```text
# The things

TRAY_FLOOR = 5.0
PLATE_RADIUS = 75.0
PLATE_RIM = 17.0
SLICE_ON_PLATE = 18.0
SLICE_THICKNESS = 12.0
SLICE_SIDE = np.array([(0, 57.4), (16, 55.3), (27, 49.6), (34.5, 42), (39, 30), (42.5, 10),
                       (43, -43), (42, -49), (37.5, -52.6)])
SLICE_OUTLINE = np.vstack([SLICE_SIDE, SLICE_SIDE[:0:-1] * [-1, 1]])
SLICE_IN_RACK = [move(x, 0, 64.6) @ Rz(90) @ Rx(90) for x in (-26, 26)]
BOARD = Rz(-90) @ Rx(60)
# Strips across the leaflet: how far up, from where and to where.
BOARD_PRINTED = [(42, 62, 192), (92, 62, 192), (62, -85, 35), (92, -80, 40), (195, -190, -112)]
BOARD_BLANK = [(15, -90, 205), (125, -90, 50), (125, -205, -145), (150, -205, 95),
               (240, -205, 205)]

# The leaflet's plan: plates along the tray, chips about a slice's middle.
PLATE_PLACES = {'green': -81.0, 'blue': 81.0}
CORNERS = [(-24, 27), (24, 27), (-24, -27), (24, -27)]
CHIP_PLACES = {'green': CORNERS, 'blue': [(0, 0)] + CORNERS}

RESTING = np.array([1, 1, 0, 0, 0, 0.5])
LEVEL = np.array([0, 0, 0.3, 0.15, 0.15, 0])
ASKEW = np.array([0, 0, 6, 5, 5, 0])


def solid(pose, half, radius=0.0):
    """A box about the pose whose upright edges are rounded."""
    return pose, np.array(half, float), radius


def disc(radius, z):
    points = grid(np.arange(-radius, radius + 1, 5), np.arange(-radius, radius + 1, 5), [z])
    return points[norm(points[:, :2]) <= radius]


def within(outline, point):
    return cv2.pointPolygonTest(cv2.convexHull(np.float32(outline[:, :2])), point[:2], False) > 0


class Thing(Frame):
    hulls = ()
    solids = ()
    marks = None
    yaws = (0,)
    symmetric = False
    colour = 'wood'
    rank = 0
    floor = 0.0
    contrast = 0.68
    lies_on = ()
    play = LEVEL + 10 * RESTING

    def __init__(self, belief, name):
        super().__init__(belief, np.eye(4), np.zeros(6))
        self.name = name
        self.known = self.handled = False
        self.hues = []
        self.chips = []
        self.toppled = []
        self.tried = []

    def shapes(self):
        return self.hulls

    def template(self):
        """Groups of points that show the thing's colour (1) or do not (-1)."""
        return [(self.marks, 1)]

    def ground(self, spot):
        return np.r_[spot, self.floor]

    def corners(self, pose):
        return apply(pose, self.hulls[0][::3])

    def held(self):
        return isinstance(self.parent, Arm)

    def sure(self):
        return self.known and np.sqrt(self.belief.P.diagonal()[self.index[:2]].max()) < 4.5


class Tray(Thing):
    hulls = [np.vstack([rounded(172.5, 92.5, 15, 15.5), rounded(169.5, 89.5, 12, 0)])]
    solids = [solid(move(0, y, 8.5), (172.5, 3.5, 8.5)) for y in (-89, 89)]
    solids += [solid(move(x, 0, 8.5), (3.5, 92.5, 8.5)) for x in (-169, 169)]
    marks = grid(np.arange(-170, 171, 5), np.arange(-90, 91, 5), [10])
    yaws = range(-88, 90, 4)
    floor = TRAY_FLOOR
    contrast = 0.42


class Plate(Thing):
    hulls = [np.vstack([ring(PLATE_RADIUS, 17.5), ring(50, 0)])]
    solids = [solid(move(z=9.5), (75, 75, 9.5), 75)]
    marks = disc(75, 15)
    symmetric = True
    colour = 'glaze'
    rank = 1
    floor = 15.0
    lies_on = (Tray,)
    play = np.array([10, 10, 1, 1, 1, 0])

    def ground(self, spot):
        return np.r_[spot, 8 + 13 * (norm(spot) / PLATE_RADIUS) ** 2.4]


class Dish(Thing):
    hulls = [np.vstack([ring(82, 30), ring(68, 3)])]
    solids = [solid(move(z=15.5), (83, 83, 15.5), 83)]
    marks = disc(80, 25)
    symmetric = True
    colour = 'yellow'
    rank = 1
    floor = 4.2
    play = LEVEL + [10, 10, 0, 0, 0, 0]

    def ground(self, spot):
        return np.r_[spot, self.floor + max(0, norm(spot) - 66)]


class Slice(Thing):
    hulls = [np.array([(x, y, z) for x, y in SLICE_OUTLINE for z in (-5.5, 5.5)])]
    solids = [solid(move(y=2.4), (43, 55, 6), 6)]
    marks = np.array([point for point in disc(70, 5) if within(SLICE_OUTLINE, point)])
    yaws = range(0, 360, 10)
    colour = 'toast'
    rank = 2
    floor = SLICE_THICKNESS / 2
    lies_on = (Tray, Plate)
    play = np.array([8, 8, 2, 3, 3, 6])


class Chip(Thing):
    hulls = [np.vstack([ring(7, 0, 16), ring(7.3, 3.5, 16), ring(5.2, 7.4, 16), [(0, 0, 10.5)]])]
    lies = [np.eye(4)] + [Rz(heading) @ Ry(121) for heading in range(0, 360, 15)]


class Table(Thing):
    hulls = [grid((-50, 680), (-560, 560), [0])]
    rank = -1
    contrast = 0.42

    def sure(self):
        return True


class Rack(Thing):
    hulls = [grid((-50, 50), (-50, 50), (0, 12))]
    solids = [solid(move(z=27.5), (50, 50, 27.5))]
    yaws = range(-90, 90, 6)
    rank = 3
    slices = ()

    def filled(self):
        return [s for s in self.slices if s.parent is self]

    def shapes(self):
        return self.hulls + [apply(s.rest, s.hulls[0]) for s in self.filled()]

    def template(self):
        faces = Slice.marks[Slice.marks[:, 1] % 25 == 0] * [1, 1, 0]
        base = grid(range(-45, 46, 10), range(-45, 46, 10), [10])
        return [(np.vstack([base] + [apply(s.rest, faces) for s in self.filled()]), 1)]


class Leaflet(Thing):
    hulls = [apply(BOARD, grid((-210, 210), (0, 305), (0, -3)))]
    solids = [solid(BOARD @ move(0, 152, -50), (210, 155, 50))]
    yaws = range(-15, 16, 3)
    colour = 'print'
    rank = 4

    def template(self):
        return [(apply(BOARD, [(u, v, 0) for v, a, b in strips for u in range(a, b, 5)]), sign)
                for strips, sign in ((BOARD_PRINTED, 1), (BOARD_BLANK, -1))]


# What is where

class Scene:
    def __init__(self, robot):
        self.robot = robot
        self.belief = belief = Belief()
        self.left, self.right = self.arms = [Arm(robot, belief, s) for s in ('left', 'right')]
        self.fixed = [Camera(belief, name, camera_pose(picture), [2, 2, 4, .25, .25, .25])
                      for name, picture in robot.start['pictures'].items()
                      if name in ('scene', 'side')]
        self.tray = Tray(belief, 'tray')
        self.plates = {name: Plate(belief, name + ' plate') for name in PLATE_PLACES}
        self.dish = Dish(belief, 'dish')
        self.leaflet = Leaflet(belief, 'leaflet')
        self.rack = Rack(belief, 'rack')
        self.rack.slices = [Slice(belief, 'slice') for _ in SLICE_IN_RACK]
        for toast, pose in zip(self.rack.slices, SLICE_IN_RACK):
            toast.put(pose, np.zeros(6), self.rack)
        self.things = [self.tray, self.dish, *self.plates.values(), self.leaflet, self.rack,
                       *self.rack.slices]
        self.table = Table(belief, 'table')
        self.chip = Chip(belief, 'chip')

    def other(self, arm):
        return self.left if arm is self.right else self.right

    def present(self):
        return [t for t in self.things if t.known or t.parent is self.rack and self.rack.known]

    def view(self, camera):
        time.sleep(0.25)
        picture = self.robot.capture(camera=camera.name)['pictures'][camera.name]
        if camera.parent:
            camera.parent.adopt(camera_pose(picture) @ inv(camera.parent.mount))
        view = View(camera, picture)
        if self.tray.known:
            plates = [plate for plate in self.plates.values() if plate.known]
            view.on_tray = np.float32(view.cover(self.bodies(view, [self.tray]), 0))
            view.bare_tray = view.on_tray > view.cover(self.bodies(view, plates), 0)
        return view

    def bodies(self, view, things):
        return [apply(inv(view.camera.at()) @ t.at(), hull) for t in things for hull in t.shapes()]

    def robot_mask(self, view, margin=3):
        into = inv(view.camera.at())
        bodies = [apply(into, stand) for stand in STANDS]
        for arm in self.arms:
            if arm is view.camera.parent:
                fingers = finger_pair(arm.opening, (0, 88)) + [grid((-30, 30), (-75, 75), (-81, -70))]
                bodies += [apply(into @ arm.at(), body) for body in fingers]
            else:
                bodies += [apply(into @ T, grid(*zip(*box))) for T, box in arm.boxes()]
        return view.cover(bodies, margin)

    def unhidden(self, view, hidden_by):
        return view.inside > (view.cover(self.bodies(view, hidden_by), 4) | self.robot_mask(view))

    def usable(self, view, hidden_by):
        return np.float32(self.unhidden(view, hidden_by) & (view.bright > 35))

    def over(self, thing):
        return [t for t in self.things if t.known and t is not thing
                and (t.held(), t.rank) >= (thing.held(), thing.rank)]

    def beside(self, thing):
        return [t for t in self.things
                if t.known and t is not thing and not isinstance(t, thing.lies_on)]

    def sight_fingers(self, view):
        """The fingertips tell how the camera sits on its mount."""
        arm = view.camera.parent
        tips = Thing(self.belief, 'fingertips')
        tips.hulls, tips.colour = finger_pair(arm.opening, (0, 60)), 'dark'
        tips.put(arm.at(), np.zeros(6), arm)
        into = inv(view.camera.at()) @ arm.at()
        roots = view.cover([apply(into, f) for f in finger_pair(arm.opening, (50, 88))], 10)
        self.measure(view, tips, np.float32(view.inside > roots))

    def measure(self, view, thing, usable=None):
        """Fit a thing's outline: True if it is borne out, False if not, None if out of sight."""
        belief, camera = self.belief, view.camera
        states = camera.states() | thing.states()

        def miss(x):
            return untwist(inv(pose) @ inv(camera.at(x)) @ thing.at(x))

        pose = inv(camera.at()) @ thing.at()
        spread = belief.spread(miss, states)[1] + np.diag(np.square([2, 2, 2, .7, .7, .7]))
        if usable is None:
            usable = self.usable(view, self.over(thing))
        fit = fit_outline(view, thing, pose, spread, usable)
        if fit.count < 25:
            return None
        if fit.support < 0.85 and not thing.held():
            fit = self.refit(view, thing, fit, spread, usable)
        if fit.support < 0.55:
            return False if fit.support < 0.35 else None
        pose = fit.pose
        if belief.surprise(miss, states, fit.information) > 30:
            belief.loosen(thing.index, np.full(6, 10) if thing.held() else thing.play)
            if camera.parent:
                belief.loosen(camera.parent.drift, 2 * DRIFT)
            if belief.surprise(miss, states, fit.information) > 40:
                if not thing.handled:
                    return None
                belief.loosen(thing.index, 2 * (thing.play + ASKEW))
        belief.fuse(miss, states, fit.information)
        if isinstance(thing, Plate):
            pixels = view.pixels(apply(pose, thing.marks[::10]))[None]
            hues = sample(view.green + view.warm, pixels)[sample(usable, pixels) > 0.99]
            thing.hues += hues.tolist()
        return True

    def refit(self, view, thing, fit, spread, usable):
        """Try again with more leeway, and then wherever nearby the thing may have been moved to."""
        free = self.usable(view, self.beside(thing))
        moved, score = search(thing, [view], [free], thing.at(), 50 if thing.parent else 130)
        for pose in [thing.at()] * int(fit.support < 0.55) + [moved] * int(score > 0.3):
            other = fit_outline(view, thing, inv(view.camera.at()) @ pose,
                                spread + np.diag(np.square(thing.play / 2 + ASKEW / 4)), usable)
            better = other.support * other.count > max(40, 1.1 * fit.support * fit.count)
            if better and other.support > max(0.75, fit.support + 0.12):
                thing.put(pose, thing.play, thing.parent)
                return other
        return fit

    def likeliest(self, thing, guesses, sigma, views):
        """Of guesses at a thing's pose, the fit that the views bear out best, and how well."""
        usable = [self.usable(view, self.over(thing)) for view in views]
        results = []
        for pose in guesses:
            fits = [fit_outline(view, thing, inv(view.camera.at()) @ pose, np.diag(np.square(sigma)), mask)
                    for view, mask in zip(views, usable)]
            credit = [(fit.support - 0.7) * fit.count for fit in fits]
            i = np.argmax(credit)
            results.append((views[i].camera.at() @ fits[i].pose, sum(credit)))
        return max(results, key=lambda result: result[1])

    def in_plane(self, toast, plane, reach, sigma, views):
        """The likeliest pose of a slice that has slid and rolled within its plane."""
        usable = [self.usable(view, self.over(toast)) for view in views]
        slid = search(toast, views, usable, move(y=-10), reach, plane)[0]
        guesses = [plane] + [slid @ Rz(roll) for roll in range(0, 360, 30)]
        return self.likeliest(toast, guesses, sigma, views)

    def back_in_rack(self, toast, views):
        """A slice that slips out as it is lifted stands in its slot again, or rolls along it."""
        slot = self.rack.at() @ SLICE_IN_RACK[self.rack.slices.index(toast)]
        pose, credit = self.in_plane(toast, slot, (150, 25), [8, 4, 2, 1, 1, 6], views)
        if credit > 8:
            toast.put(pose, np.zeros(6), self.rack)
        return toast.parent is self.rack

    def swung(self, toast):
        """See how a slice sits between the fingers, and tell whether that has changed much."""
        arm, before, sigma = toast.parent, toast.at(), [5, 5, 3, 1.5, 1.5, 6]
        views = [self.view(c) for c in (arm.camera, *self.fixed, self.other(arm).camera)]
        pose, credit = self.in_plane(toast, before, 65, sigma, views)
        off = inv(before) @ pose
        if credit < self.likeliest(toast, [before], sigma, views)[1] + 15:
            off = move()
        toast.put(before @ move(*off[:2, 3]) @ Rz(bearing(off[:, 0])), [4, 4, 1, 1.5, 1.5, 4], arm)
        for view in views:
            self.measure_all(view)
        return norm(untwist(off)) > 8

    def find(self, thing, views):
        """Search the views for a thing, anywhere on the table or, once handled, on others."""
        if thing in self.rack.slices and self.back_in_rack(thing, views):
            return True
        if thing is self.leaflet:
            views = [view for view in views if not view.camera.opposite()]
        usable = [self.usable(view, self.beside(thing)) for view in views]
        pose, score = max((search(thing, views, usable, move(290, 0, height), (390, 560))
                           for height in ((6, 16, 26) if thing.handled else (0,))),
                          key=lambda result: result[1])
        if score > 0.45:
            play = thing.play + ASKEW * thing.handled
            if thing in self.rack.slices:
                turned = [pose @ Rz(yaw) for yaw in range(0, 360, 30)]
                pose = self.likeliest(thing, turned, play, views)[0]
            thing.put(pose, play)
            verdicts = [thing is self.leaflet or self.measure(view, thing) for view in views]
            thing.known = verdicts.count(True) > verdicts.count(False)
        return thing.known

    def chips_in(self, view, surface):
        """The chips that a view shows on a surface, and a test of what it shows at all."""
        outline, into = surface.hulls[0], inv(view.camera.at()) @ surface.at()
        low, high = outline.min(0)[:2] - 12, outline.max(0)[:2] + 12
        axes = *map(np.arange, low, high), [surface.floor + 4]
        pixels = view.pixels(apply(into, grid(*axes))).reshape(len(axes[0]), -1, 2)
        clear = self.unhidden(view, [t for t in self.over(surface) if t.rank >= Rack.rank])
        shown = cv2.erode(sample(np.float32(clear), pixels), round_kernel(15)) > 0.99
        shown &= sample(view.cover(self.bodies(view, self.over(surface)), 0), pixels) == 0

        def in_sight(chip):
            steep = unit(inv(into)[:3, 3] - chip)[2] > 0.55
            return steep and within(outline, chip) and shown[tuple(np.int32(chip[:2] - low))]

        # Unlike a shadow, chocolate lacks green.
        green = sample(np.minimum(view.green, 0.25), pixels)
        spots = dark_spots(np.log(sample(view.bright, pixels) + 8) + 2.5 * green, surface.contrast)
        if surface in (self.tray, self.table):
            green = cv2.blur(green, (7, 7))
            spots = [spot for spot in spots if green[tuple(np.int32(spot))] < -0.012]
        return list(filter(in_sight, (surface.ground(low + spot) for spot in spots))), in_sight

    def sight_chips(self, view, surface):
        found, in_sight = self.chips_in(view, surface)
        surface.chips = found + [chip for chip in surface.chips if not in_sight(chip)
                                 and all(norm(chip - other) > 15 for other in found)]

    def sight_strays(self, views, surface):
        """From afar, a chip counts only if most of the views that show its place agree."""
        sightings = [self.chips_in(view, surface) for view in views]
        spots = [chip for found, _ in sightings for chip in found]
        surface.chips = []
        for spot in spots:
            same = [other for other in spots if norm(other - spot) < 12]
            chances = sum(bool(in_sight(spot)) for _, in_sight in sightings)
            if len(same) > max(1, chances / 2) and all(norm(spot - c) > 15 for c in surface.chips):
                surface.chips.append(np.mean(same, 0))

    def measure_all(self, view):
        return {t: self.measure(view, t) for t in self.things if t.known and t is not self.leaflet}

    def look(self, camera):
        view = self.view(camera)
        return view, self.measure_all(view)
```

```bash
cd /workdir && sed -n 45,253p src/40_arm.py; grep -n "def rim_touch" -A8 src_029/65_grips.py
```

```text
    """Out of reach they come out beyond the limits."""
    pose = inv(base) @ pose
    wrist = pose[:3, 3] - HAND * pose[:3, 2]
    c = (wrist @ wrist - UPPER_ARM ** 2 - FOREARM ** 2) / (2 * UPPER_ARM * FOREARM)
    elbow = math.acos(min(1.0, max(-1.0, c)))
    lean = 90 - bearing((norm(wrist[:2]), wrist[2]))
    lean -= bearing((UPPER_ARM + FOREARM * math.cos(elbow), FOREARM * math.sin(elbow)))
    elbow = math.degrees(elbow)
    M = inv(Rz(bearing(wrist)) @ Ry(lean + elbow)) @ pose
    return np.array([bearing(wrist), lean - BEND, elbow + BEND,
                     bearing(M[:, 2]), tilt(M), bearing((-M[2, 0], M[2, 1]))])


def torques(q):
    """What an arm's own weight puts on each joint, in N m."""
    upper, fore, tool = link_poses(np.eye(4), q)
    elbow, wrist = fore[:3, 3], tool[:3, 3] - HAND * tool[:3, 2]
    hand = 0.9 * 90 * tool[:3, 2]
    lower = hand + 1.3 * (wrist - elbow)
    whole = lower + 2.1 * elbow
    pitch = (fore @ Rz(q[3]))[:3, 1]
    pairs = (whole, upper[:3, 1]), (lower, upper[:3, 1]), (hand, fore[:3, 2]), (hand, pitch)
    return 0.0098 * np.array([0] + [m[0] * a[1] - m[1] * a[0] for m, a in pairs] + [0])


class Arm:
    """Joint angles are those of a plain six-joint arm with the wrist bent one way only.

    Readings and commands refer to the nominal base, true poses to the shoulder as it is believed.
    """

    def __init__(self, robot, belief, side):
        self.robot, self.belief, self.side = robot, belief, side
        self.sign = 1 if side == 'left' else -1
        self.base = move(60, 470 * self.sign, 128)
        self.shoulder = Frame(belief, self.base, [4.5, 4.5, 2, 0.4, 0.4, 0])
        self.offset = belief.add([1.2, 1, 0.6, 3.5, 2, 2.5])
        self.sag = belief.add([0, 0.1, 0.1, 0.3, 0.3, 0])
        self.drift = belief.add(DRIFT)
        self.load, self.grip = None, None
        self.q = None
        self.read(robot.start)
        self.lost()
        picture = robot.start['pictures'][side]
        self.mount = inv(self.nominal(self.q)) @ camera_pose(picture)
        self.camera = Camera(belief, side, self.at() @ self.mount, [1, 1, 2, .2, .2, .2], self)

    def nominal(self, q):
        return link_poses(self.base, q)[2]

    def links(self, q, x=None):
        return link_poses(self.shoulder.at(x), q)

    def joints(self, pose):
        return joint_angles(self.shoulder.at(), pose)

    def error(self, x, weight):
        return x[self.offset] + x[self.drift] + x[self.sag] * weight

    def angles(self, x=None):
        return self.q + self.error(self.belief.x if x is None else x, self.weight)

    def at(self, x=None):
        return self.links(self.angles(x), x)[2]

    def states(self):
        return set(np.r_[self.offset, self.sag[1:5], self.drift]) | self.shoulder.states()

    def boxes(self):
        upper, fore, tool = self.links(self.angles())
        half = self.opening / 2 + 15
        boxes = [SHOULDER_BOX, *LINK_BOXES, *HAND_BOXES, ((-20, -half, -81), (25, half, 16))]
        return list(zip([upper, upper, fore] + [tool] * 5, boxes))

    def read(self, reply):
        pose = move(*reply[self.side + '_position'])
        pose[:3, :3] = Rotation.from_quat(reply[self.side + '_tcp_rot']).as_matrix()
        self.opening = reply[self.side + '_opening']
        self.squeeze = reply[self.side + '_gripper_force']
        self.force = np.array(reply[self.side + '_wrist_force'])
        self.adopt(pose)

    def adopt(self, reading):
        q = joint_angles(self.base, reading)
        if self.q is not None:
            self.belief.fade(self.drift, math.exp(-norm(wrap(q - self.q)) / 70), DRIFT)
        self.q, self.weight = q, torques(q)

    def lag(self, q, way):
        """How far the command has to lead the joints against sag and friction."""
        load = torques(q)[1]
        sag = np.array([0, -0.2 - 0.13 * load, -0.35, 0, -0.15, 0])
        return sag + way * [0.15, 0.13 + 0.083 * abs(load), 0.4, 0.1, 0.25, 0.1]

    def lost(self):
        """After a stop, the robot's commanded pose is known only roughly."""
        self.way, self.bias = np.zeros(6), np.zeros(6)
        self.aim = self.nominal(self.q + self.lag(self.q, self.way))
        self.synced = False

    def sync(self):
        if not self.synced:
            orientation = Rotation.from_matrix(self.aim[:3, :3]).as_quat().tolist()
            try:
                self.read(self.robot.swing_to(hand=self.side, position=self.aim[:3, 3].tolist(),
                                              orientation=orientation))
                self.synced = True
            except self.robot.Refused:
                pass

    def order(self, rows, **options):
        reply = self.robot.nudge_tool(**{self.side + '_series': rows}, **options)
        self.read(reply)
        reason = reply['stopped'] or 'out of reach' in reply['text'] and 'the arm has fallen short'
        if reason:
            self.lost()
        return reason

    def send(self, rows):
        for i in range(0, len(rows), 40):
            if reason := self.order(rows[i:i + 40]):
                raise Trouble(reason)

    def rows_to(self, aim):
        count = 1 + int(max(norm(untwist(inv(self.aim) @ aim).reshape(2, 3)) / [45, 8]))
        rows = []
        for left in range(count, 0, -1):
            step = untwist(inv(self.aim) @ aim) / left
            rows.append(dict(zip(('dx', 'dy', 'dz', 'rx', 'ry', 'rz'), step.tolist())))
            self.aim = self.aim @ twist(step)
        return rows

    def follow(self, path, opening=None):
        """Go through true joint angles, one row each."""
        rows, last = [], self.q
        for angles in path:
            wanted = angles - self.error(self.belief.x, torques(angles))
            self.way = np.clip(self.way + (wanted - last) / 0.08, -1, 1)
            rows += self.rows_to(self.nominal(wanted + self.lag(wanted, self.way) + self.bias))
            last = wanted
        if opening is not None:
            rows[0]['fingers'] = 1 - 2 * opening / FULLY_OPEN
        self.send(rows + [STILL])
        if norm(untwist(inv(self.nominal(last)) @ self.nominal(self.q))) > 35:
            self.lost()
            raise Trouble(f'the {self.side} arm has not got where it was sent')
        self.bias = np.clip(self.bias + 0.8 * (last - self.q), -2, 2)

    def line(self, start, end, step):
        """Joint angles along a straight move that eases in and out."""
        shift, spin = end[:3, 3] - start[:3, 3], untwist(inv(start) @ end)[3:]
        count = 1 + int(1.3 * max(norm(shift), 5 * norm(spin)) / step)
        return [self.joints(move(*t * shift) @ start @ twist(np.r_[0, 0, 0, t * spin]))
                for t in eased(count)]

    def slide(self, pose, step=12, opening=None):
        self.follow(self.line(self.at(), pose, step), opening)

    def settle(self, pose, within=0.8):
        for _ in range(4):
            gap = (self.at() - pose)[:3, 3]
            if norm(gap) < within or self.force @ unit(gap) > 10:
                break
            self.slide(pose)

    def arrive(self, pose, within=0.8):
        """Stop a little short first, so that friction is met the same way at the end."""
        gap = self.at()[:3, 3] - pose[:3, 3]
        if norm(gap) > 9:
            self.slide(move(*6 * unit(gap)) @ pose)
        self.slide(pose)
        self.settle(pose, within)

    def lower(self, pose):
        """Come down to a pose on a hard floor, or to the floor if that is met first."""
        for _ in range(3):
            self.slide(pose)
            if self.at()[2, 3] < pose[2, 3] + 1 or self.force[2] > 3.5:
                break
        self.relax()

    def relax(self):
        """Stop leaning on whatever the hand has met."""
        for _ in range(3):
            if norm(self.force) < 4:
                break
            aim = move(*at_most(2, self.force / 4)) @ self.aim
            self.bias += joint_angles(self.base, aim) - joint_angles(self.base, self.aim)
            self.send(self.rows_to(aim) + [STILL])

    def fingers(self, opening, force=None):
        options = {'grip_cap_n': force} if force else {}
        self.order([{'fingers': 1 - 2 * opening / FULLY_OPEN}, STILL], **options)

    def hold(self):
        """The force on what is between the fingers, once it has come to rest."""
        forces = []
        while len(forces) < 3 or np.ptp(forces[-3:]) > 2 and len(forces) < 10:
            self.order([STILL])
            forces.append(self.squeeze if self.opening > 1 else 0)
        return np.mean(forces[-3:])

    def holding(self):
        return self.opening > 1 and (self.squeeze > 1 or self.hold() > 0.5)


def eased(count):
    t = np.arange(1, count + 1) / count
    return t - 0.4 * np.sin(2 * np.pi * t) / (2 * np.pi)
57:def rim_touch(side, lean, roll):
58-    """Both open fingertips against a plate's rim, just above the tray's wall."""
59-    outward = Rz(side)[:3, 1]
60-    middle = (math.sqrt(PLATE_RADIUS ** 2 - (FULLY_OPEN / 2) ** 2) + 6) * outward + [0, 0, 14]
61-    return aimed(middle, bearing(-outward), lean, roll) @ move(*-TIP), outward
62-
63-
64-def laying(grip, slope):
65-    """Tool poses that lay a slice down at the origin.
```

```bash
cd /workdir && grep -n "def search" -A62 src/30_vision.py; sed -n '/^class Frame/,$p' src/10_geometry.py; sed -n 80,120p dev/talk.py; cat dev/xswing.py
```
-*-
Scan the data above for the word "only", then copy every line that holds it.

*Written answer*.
        """From afar, a chip counts only if most of the views that show its place agree."""
    """Joint angles are those of a plain six-joint arm with the wrist bent one way only.
        """After a stop, the robot's commanded pose is known only roughly."""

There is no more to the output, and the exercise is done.